Dicensio seems candid enough when he tells me he's never eaten at Tommy's and doesn't take it into account when setting prices, but it's hard to know for sure that he isn't just being political. So I push him once more, asking about Pizzeria Uno's, California Pizza Kitchen and Bertucci's, hoping to stir up some anti-franchise zeal. But he has no unkind words about corporate pizza either, or at least resists the temptation to lash out against it. Frustrated as I am, I start to get consumed by the smell so I thank him and leave.

At Tommy's House of Pizza, a noseringed employee introduces me to Mike McHale, the famed Celtic's fourth cousin and a clean-cut young Boston University graduate from New York who has been the store's majority owner since it changed hands almost three years ago. We get to chatting above the alternative music and it comes out that he, like Dicensio, has no stories of destruction or mayhem to share. In fact, "we've never had a fight," McHale reports. "We've had plenty of drunks, plenty of times the place has been packed, but the cool thing about Harvard is that you never hear about people getting beat up."

When I slip him a vague query about "business in Harvard Square," he's on to my intent immediately, and offers answers remarkably similar to the ones I heard at Noke's. Except he layers his discussion with economic jargon.

"In the macro picture...it's my job to make people decide how to spend their disposable income," he tells me. But he's always found that the best way to do that is to concentrate on "what goes on inside these four walls." He acknowledges, almost whispering, that "People tell me, 'they do Sicilian at, at, what's-it-called, at Pinocchio's, you should do Sicilian too.' But I'd rather worry about what happens in here."

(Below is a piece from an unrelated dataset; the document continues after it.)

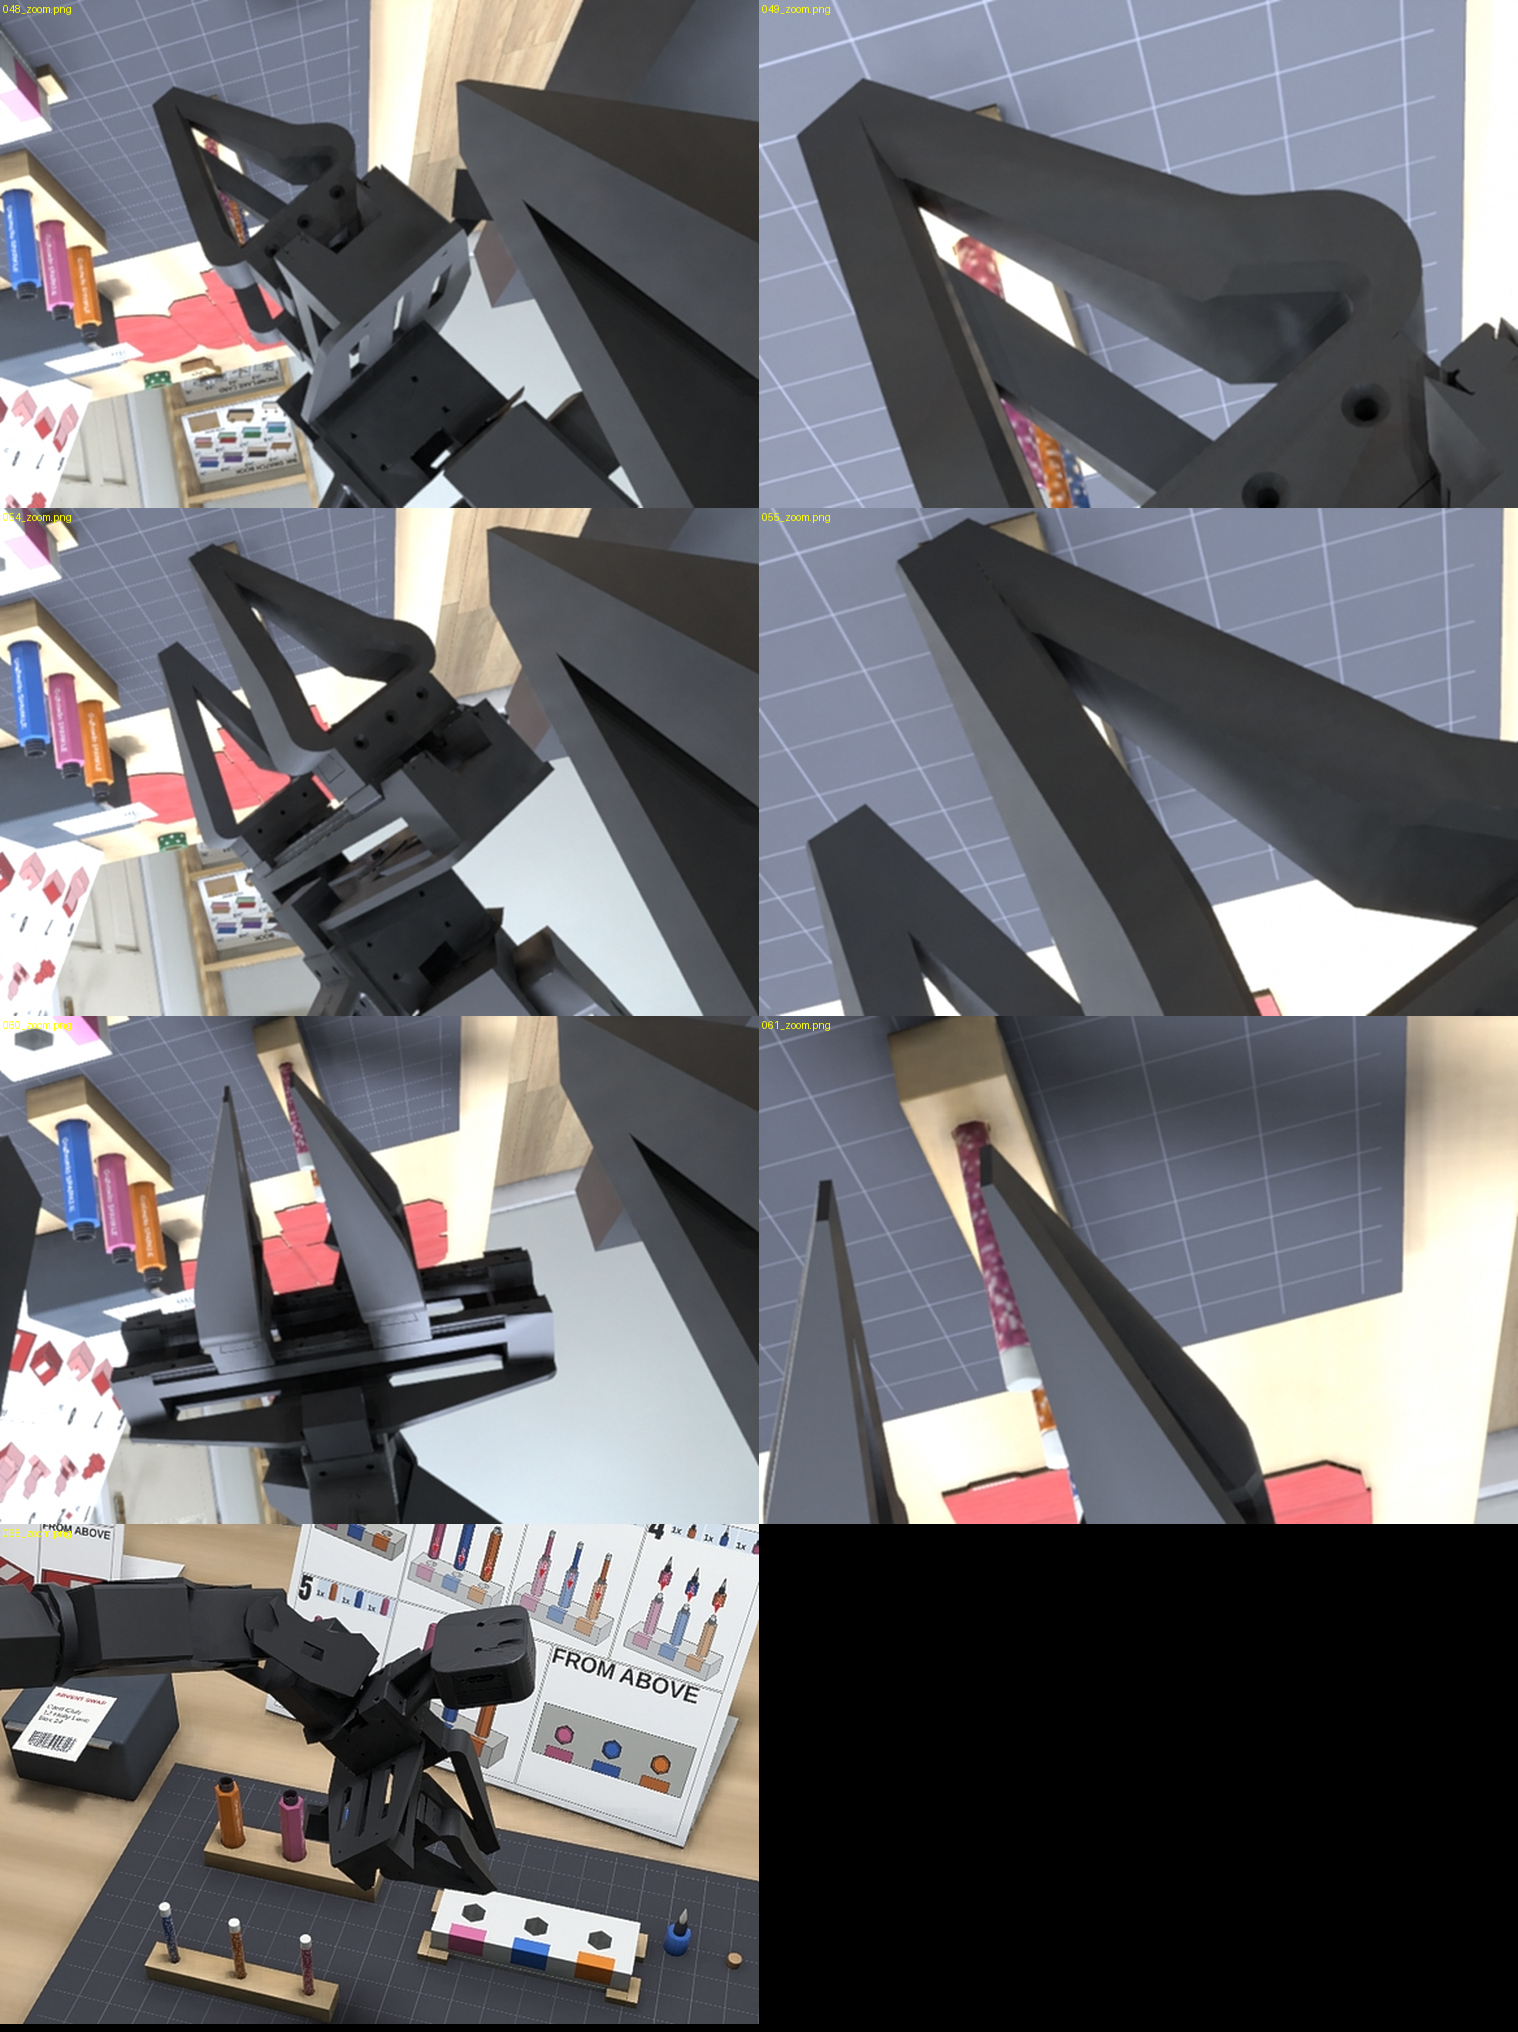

Still, when he grasps for the name of his arch-rival competitor as if it were the furthest thing from his mind, I can't help but wonder whether the introverted business philosophy both he and Dicensio are spouting is just a cover. No matter how forthright these guys sound, it's hard to believe that as businessmen each is indifferent to the other. Where's the competitive drive? Where is the ill will? Where's the killor-be-killed mentality?

I leave Tommy's without the kinds of provocative answers I might have hoped for, but still, there's something reassuring about thinking that these guys are so concerned about their product and the satisfaction of their customers that they don't have time to think about economic warfare. There's something reassuring about believing that, just maybe, they take pizza seriously enough to focus on quality and taste, letting the market take care of itself. Just maybe, they take pizza even more seriously than I do.

Dan S. Aibel's column appears on alternate Tuesdays.